The next thing I knew I was on a winding alley with the delightful name of the Rue des Treize Chats (alley-cats, no doubt!). It had that wonderful Parisian "seedy chic" style - there was a tattoist alongside a tiny shop specialising in stilettos (daggers, not heels), then a parfumerie, a bespoke overcoat boutique for dwarfs, a mini-deli, a ceramic death-mask specialist, a nail bar, a distressed wallpaper designer, a shoe-bronzing studio, a professional sunlight dappler, a porn store on three floors, an organic flour miller (with a one-legged female at work), a gay Tai Chai basement and a braille art store. It was everything one loved about Paris.

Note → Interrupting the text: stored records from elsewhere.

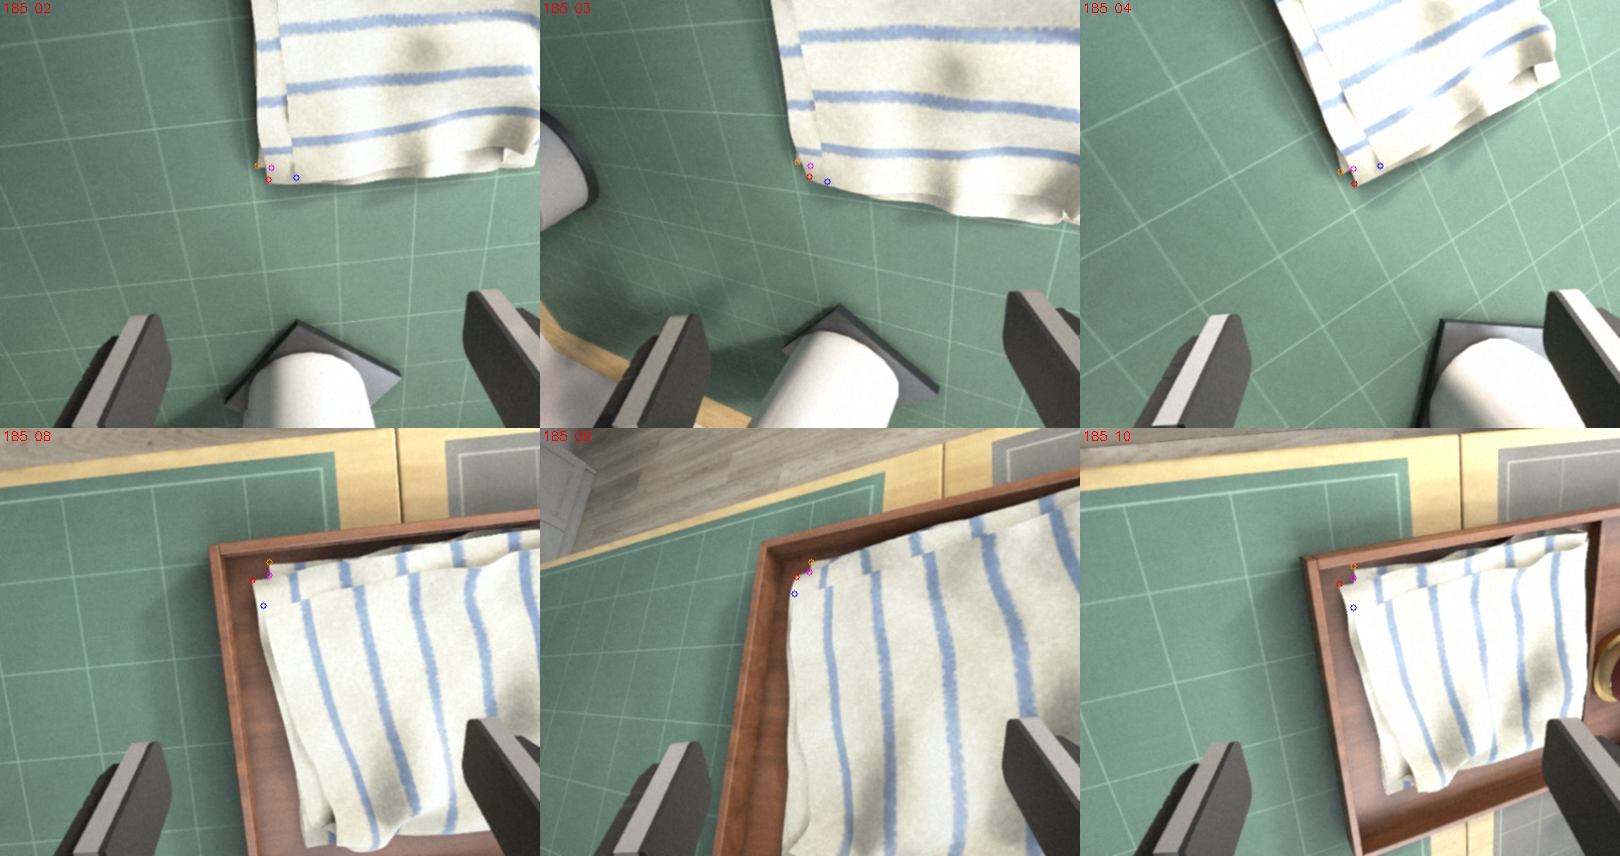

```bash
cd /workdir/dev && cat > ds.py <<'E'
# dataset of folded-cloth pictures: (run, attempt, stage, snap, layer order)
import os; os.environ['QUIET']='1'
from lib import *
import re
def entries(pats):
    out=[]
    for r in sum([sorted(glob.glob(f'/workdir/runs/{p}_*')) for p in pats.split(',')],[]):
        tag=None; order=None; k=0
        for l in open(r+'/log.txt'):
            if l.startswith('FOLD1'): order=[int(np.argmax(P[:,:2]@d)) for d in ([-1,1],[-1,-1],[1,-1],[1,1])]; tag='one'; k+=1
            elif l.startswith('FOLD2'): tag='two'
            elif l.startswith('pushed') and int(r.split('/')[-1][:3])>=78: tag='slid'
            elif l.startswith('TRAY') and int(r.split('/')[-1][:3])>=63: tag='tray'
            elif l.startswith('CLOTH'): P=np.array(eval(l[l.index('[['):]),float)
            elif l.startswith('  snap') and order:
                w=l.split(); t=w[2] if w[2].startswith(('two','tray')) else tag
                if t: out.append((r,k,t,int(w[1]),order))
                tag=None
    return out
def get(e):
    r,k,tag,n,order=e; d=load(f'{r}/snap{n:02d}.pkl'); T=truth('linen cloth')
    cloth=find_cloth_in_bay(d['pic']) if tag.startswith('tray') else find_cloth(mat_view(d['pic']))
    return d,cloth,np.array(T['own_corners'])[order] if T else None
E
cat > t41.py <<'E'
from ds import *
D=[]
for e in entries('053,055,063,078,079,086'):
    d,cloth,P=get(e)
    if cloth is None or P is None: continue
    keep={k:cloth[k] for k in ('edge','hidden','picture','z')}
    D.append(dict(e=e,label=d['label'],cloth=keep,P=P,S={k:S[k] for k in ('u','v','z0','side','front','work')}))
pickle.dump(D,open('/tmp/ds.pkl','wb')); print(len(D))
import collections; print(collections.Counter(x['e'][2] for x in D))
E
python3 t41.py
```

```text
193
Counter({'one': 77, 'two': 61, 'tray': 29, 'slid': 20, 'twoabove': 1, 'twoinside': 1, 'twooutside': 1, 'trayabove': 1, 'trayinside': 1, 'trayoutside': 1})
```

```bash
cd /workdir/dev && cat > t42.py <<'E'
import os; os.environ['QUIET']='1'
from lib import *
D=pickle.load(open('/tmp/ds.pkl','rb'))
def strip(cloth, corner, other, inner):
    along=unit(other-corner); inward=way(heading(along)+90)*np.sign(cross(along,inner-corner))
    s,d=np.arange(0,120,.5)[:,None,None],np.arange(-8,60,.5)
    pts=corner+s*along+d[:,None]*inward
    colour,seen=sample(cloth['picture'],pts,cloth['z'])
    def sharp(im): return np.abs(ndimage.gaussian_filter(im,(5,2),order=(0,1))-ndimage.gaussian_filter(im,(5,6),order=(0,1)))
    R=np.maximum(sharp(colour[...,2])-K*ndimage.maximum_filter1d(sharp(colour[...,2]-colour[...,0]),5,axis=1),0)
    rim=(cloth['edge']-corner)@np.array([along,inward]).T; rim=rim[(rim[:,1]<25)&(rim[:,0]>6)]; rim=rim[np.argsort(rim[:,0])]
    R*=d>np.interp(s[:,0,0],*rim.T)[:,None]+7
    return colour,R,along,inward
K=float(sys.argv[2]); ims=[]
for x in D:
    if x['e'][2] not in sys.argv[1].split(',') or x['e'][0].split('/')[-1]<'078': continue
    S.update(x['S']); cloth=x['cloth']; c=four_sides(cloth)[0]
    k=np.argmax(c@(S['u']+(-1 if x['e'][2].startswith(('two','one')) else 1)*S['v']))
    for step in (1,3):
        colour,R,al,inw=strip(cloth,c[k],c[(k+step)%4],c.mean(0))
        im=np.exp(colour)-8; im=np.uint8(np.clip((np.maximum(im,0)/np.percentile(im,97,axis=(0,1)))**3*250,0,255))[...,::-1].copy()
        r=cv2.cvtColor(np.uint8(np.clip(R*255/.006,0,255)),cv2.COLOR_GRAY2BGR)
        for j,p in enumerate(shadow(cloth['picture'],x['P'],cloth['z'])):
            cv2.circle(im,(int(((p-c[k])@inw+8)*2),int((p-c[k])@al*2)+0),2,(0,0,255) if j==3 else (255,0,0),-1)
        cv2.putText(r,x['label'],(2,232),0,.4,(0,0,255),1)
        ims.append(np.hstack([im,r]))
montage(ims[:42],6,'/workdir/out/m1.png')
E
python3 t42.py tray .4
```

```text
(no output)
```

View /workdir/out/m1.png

And then I happened on the most amazing establishment, its bright-red sign plain for all to see: yes, it was the Echange des Femmes. I stopped and I am afraid I stared. Could it possibly be what it appeared to be? No clues were apparent through the tiny frosted window-pane.

A moment later a very well-dressed middle-aged man emerged, evidently in high good spirits. "Monsieur Montaillou", he said, shaking hands with another man who now appeared in the doorway, "merci: c'est comme si tous mes Noels sont arrives ensemble." The men kissed on both cheeks three times and bade farewell.

Monsieur Montaillou now turned his attention to me. A plump and jolly man who made me think of Santa Claus, and who turned out to be the proprietor of Echange des Femmes, he asked if he could be of assistance. I rather hastily assured him I was merely window-shopping, at which he laughed inordinately.

He then insisted I step inside. I was too surprised (and perhaps curious) to decline, and found myself in a cave-like room faintly smelling of musk and lilies. It was furnished with two leather armchairs which faced an elegant chaise-longue. On a gilt coffee-table stood an antique cash register. The overall effect was exquisite.

Monsieur Montaillou bade me be seated, and between armchairs and chaise-longue he drew across a semi-transparent gold curtain. Then he sat beside me without speaking.

I now heard stifled female giggles. Soon, a procession of semivisible and semi-dressed women danced tantalisingly beyond the curtain. It seemed to go on forever. I was only 22 and I thought I was going to faint.

Having later explained to Monsieur Montaillou in my rather halting French that I was unmarried and therefore had no femme to echanger, I found him most sympathetic and understanding. He urged me to marry and settle down and return whenever I wished.

Could you see an Echange des Femmes in Dublin, even in Temple Bar, one day? No. Never. Sure we're not living at all here, there is no way we will ever match the Parisians for sheer bloody elan, their way of life is non-pareil and we might as well face it.